Using 2 flow meters

I have a project that requires setting up two flow meters to one Arduino Uno Rev3. I have set one up and it's working well, the code for it is below. My question is, how do I set up the code for the second Arduino? I am new to all of this. I'm assuming I essentially copy the code but use pin 3 as the interrupt pin instead of 2 for the second sensor. How exactly would this look? Also, can I power the second sensor using the 3.3V pin? The first one is connected to the 5V pin. Thanks!

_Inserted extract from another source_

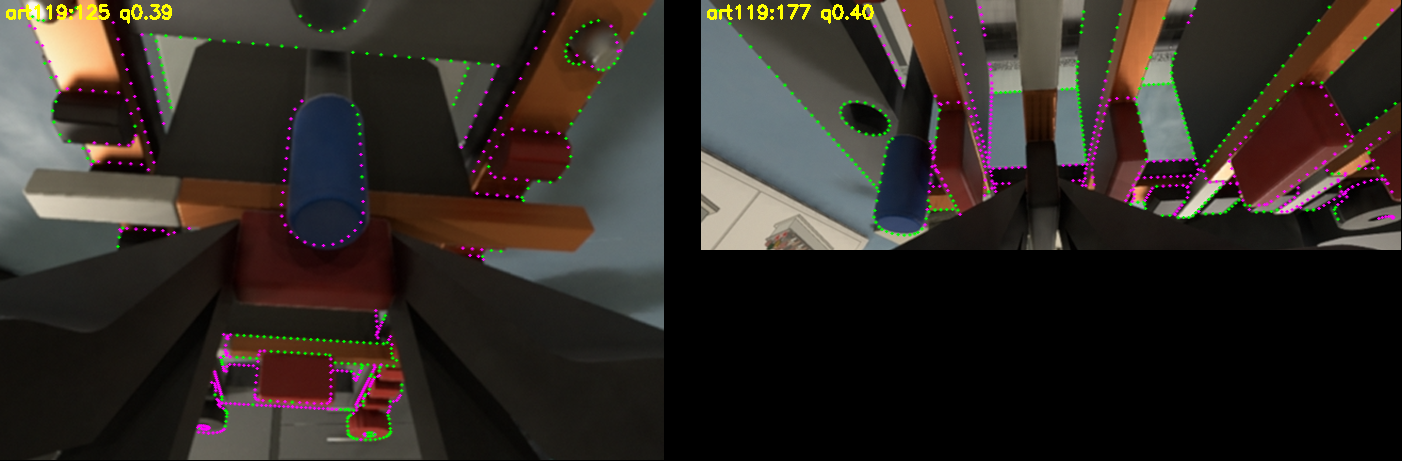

int flowpin = 2; //This is the input pin on the Arduino
double flowRate; //Value to be calculated
volative int count; //Integer needs to be set as volative to ensure it updates correctly during interrupt process
void setup() {
    //setup code here, runs once
  pinMode(flowPin, INPUT);      //Sets the pin as input
  attachInterrupt(0, Flow, RISING);  //Set interrip for pin 2 (Interrupt pin 0)
  
}

void loop() {
    //main code to run repeatedly
  count = 0;    //makes counter start at 0
  interrups();  //enables interrupts
  delay (1000); //wait 1 second
  noInterrupts(); //Disable the interrups on the Arduino

  //math for useful readings
  flowRate = (count * 2.25);    //Count pulses in last second and multiply by 2.25mL
  flowRate = rlowRate * 60;     //Convert seconds to minutes, giving mL / minute
  flowRate = flowRate / 1000;   //Convert mL to Liters, giving L / minute

  Serial.println(flowRate);     //Print the variable flowRate to Serial
}

void Flow()
{
  count++;    //every time function runs, increase count by 1
}]

These are the flow sensors I'm using:

Screenshot 2024-09-18 at 9.15.10 AM1660×272 15 KB

flow-sensor-fs300a-2-768x509.jpg768×509 10.2 KB

Please post a link to the datasheet for the sensor.
Why not use 5 volt? Why 3.3?

I put up a screenshot of the specifications of the sensor. Here's a link to the page. You are being redirected...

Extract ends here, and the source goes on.